Key Contacts: Leonora Mullett – Partner | Rachel Minch – Partner | Margaret O’Leary – Senior Associate|

Here we discuss two recent judgments on the meaning of an Urban Development Project in the context of the requirement to undergo an EIA. Both consider the interpretation of the word ‘urban’ in that context.  

Council Directive 2011/92/EU (the EIA Directive) is concerned with the assessment of ‘projects’ and obliges Members States to ensure that “before development consent” is given “projects likely to have significant effects on the environment are made subject to a requirement for development consent and an assessment with regard to their effects on the environment”. Those projects are defined in Article 4 of the EIA Directive, read in conjunction with Annex I and Annex II. 
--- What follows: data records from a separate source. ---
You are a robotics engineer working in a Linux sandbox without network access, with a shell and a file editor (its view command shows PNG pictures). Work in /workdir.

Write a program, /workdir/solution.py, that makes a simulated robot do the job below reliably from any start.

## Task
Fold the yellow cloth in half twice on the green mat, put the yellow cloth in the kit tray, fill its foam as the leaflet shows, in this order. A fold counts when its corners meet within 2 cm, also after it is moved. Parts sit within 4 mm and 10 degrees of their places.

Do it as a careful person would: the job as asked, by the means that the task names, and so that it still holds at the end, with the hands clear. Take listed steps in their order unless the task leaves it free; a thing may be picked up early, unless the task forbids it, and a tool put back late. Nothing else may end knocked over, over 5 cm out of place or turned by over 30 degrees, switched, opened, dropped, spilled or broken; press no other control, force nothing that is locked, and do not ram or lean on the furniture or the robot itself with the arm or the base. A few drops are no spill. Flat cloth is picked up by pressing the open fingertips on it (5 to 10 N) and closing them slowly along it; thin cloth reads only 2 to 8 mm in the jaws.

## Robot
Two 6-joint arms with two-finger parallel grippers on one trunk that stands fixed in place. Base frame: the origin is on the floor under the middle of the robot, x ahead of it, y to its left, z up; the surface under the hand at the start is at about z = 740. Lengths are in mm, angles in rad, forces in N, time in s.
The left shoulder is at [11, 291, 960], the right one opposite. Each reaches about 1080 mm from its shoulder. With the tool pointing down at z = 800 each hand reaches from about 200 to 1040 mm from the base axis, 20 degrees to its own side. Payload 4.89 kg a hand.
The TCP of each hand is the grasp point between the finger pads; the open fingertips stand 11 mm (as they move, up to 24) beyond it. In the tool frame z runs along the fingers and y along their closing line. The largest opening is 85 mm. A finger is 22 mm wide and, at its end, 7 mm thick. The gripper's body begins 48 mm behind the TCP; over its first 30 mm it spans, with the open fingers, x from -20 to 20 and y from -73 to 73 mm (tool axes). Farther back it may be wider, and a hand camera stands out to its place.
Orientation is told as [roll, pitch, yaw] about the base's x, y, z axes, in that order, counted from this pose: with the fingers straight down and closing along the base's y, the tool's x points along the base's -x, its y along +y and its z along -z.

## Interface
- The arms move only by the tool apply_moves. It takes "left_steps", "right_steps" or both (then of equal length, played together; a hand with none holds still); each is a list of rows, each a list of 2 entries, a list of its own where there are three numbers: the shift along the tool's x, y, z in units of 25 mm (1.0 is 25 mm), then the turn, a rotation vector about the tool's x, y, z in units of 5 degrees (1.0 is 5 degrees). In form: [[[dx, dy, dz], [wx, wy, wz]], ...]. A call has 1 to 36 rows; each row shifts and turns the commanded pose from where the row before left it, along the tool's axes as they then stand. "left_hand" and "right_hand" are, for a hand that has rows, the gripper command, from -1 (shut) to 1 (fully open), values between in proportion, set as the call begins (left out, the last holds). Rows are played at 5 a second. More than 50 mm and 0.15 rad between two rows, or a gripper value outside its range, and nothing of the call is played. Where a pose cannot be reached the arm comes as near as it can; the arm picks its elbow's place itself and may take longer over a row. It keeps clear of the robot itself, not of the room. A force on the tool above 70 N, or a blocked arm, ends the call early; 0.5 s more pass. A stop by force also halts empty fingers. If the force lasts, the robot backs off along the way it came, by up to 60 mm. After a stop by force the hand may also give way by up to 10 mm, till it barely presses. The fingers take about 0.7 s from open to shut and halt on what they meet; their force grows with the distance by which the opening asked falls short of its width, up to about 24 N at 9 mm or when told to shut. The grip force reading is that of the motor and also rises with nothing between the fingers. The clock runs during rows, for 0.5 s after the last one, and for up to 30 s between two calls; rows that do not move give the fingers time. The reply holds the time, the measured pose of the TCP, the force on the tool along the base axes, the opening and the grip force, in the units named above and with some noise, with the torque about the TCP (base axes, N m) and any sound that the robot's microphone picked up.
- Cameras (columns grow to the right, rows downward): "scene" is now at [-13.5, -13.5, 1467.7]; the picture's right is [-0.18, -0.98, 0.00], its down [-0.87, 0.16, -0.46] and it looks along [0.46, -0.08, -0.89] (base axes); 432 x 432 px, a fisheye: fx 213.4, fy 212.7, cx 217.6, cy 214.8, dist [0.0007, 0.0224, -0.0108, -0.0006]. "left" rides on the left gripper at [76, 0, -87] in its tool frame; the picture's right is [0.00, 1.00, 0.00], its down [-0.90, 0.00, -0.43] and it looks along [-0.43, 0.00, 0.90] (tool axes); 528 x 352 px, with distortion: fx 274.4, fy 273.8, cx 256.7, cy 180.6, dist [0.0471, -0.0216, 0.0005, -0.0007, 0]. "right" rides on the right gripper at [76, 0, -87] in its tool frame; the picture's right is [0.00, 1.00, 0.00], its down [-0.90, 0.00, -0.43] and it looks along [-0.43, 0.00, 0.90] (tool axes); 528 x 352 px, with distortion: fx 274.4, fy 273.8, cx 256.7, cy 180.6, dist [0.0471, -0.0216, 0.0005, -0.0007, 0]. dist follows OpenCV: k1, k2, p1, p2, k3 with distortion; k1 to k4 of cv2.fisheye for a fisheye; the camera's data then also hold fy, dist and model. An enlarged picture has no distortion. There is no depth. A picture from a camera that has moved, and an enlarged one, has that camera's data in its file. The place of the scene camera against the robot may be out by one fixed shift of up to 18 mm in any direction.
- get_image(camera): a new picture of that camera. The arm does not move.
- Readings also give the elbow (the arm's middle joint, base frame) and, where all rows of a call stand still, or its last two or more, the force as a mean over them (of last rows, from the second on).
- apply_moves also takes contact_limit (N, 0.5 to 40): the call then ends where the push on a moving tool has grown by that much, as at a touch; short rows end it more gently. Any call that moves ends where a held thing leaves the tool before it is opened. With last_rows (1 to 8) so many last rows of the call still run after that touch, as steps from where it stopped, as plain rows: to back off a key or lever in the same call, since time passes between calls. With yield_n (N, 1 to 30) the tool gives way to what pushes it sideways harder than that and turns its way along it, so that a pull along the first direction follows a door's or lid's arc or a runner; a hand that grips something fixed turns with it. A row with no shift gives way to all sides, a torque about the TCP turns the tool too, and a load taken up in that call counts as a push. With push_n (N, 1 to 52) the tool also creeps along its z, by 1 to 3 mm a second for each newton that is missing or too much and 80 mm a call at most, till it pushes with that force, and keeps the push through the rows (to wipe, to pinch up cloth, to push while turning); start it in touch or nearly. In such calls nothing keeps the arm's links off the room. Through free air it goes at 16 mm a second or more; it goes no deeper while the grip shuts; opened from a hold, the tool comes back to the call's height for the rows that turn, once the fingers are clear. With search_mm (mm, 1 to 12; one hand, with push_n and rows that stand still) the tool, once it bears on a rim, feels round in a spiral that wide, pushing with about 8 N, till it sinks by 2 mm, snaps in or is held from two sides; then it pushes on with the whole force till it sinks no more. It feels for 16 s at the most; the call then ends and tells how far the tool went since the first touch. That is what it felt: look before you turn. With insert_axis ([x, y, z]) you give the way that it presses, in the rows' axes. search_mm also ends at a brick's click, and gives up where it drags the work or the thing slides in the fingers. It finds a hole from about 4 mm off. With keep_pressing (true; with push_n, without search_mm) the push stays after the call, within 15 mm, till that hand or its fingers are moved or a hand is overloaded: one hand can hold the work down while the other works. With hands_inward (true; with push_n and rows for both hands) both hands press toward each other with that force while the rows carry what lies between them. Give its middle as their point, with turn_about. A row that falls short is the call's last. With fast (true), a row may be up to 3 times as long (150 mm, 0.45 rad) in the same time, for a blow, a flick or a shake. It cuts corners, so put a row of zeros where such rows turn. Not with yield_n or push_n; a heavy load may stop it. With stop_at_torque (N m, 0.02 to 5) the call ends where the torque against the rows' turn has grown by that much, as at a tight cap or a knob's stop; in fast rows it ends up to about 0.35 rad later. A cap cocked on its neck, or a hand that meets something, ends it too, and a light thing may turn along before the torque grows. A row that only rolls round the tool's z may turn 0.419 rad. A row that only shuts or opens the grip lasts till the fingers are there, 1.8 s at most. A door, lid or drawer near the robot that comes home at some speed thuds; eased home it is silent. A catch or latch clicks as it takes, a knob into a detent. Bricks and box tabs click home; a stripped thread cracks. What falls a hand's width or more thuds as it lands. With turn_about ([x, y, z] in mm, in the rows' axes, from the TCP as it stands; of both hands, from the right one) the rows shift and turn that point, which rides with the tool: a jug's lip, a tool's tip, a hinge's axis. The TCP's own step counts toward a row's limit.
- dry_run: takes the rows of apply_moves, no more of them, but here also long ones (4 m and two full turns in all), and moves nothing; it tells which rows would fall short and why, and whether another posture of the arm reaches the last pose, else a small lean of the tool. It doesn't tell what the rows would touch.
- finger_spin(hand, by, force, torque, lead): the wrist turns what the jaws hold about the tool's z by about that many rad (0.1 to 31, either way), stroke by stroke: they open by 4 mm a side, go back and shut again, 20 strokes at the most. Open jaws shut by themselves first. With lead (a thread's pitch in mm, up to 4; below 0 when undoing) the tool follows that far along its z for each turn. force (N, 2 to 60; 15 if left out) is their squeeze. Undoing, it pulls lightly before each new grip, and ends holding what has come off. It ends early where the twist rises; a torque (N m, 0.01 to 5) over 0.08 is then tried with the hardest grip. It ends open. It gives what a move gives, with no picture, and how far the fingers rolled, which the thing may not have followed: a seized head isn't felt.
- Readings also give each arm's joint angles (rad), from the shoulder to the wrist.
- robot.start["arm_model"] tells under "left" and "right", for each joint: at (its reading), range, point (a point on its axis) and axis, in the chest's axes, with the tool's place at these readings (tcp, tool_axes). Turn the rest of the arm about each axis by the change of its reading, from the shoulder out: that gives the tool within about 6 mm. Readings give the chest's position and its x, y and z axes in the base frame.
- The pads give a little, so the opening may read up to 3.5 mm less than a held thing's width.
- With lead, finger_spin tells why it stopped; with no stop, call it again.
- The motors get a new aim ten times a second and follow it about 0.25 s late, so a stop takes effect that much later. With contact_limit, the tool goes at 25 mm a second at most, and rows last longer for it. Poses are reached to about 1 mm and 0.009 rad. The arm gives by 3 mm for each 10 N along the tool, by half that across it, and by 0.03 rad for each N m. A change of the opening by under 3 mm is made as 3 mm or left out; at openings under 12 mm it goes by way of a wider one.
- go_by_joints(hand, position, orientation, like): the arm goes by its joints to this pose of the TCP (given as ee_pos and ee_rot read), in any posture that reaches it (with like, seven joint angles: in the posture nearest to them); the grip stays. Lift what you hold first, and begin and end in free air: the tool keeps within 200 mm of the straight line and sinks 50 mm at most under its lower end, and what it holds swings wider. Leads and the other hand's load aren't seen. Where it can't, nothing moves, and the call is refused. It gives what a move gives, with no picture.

Annex II includes, at 10(b) ‘Urban Development Projects’ and at 10(e) ‘Construction of Roads’ both under the heading ‘Infrastructure Projects’. The transposing Planning and Development Regulations 2001 include at Class 10(b)(iv) “Urban development which would involve an area greater than 2 hectares in the case of a business district, 10 hectares in the case of other parts of a built-up area and 20 hectares elsewhere”.  

Article 1(2) of the EIA Directive defines ‘project’ as: “the execution of construction works or of other installations or schemes, -other interventions in the natural surroundings and landscape including those involving the extraction of mineral resources”. Whether the Cycleway would involve construction works was considered in Flynn & Carvill v Dublin City Council [ 2025] IECA 84.  

That case concerned the proposed Sandymount Strand Cycleway (the Cycleway). The Council had conducted an EIA Screening noting that the Cycleway involved minimal works and was unlikely to have significant effects on the environment and any effects would be temporary. This was notwithstanding its view the screening was not mandatory as the Cycleway did not come within the classes of project specified in the Directive or the transposing legislation. 

The High Court had noted that “The cycleway will require the removal of a traffic island at the junction of Strand Road and Merrion Road, the removal of a number of mini roundabouts and the placing of barriers to separate the cycleway from the road carrying traffic” finding that it constituted an ‘Urban development’ project in the nature of building or construction for EIA purposes and a ‘road development’  for the purpose of Section 50 of the Roads Act 1993. 

The High Court did not accept the Cycleway would only be a temporary one or that any  effects would be temporary and found there was no proper consideration of pollution, noise and traffic effects within  the EIA Screening finding an EIA was required .This meant a loss of  the exemption under the Planning Code in respect of local authority owned development, which constitutes a sui generis class of exempted development. Of note, the applicant to the judicial review proceedings had not gone as far as to say that an EIA was required. The Council appealed the decision. 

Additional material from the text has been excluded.